Ulster University, Life and Health Sciences, Belfast, UK.
Cell Mol Neurobiol. 2024 Oct 8;44(1):64. doi: 10.1007/s10571-024-01496-z.
The increasing prevalence of neurological disorders such as Alzheimer's, Parkinson's, and multiple sclerosis presents a significant global health challenge. Despite extensive research, the precise mechanisms underlying these conditions remain elusive, with current treatments primarily addressing symptoms rather than root causes. Emerging evidence suggests that gut permeability and the kynurenine pathway are involved in the pathogenesis of these neurological conditions, offering promising targets for novel therapeutic and preventive strategies. Gut permeability refers to the intestinal lining's ability to selectively allow essential nutrients into the bloodstream while blocking harmful substances. Various factors, including poor diet, stress, infections, and genetic predispositions, can compromise gut integrity, leading to increased permeability. This condition facilitates the translocation of toxins and bacteria into systemic circulation, triggering widespread inflammation that impacts neurological health via the gut-brain axis. The gut-brain axis (GBA) is a complex communication network between the gut and the central nervous system. Dysbiosis, an imbalance in the gut microbiota, can increase gut permeability and systemic inflammation, exacerbating neuroinflammation-a key factor in neurological disorders. The kynurenine pathway, the primary route for tryptophan metabolism, is significantly implicated in this process. Dysregulation of the kynurenine pathway in the context of inflammation leads to the production of neurotoxic metabolites, such as quinolinic acid, which contribute to neuronal damage and the progression of neurological disorders. This narrative review highlights the potential and progress in understanding these mechanisms. Interventions targeting the kynurenine pathway and maintaining a balanced gut microbiota through diet, probiotics, and lifestyle modifications show promise in reducing neuroinflammation and supporting brain health. In addition, pharmacological approaches aimed at modulating the kynurenine pathway directly, such as inhibitors of indoleamine 2,3-dioxygenase, offer potential avenues for new treatments. Understanding and targeting these interconnected pathways are crucial for developing effective strategies to prevent and manage neurological disorders.

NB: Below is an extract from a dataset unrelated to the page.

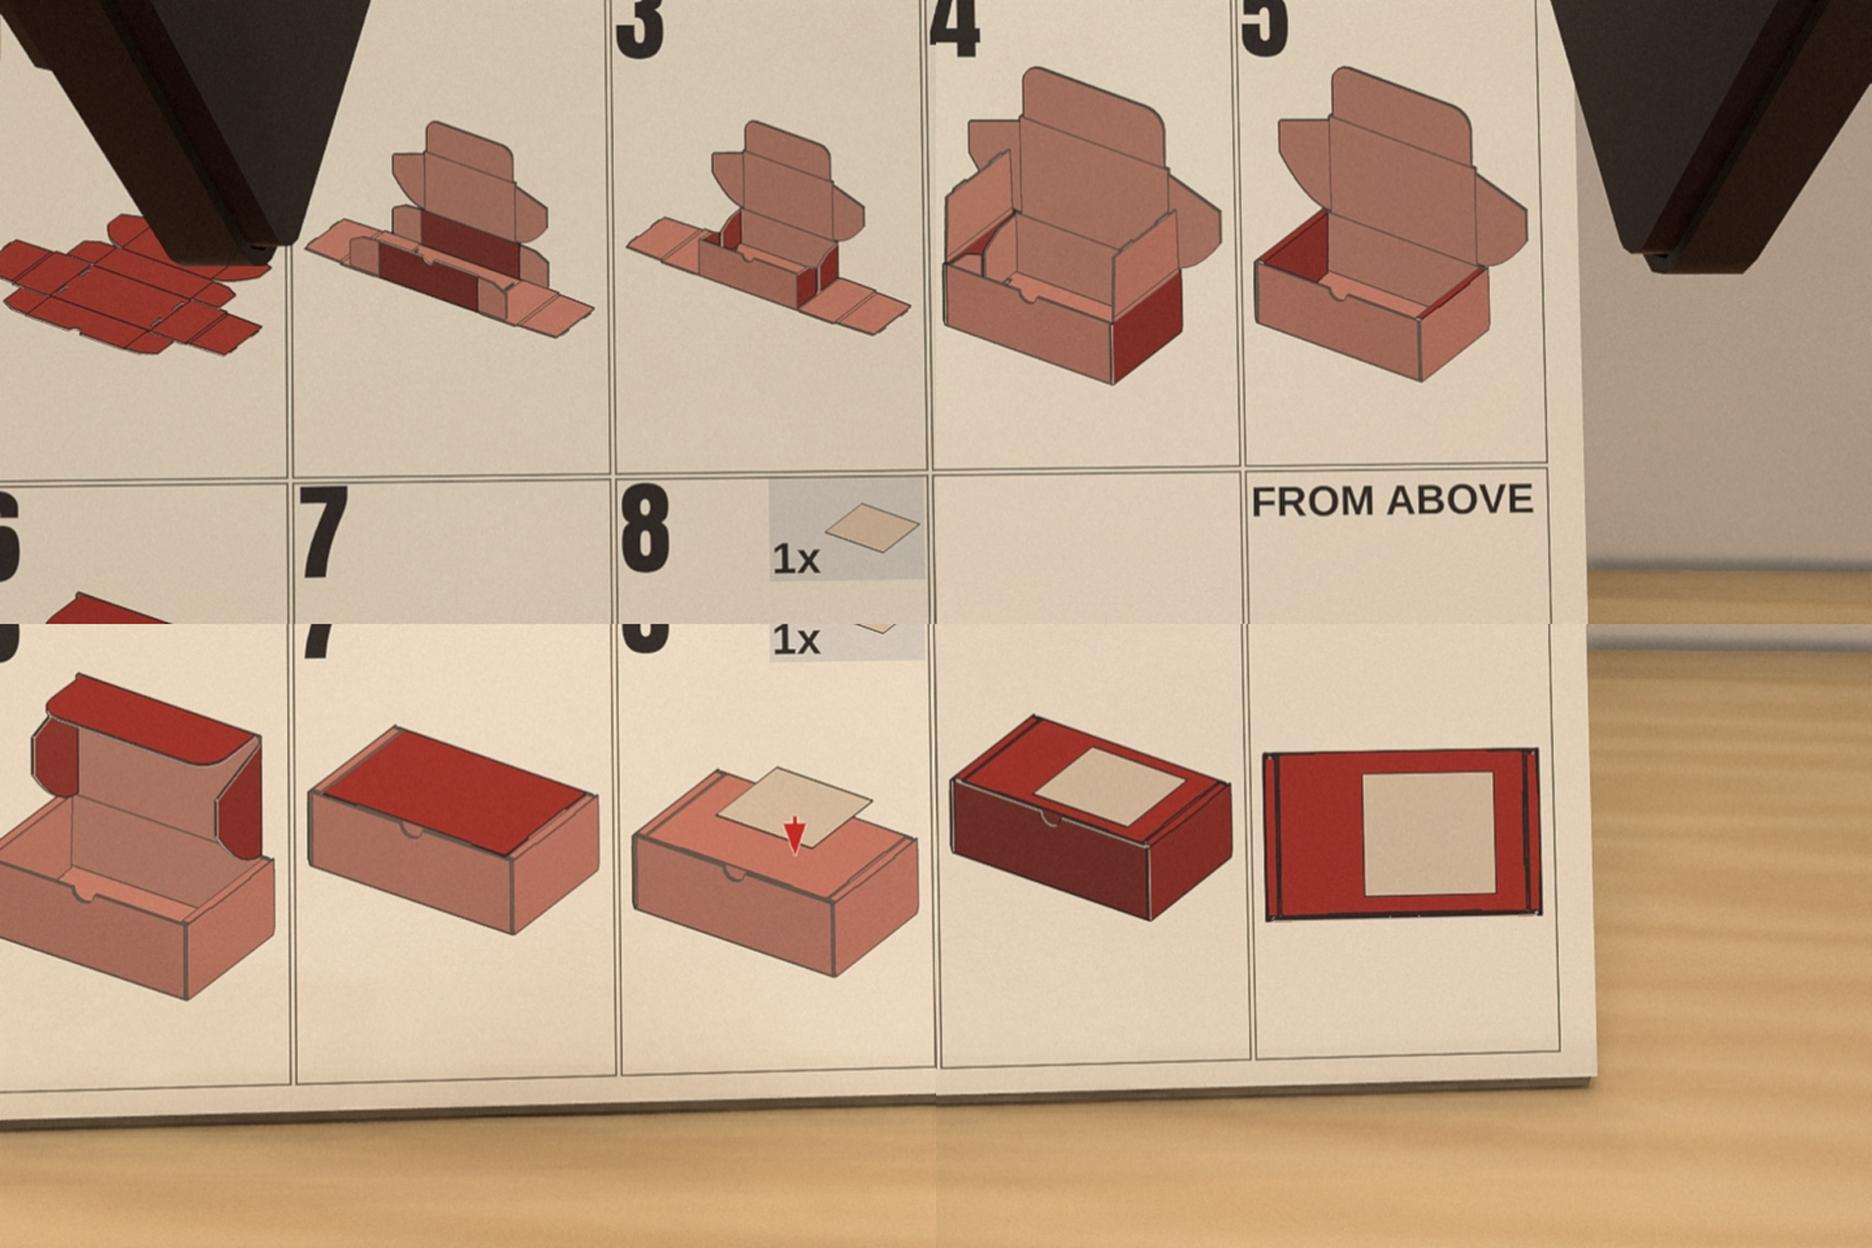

神经退行性疾病(如阿尔茨海默病、帕金森病和多发性硬化症)的患病率不断上升,这对全球健康构成了重大挑战。尽管进行了广泛的研究,但这些疾病的确切发病机制仍难以捉摸,目前的治疗方法主要针对症状,而不是根本原因。新出现的证据表明,肠道通透性和犬尿氨酸途径与这些神经疾病的发病机制有关,为新的治疗和预防策略提供了有希望的靶点。肠道通透性是指肠壁选择性地允许必需营养素进入血液,同时阻止有害物质的能力。多种因素,包括不良饮食、压力、感染和遗传易感性,都可能损害肠道完整性,导致通透性增加。这种情况促进了毒素和细菌向全身循环的易位,通过肠道-大脑轴引发广泛的炎症,从而影响神经健康。肠道-大脑轴(GBA)是肠道和中枢神经系统之间的复杂通讯网络。肠道微生物群落的失衡(即肠道菌群失调)会增加肠道通透性和全身炎症,加剧神经炎症——这是神经疾病的一个关键因素。犬尿氨酸途径是色氨酸代谢的主要途径,在这个过程中起着重要作用。在炎症的情况下,犬尿氨酸途径的失调导致产生神经毒性代谢物,如喹啉酸,这有助于神经元损伤和神经退行性疾病的进展。本综述强调了理解这些机制的潜力和进展。通过饮食、益生菌和生活方式改变来干预犬尿氨酸途径和维持肠道微生物群落的平衡,显示出在减轻神经炎症和支持大脑健康方面的前景。此外,直接调节犬尿氨酸途径的药物方法,如吲哚胺 2,3-双加氧酶抑制剂,为新的治疗方法提供了潜在途径。理解和靶向这些相互关联的途径对于开发预防和管理神经退行性疾病的有效策略至关重要。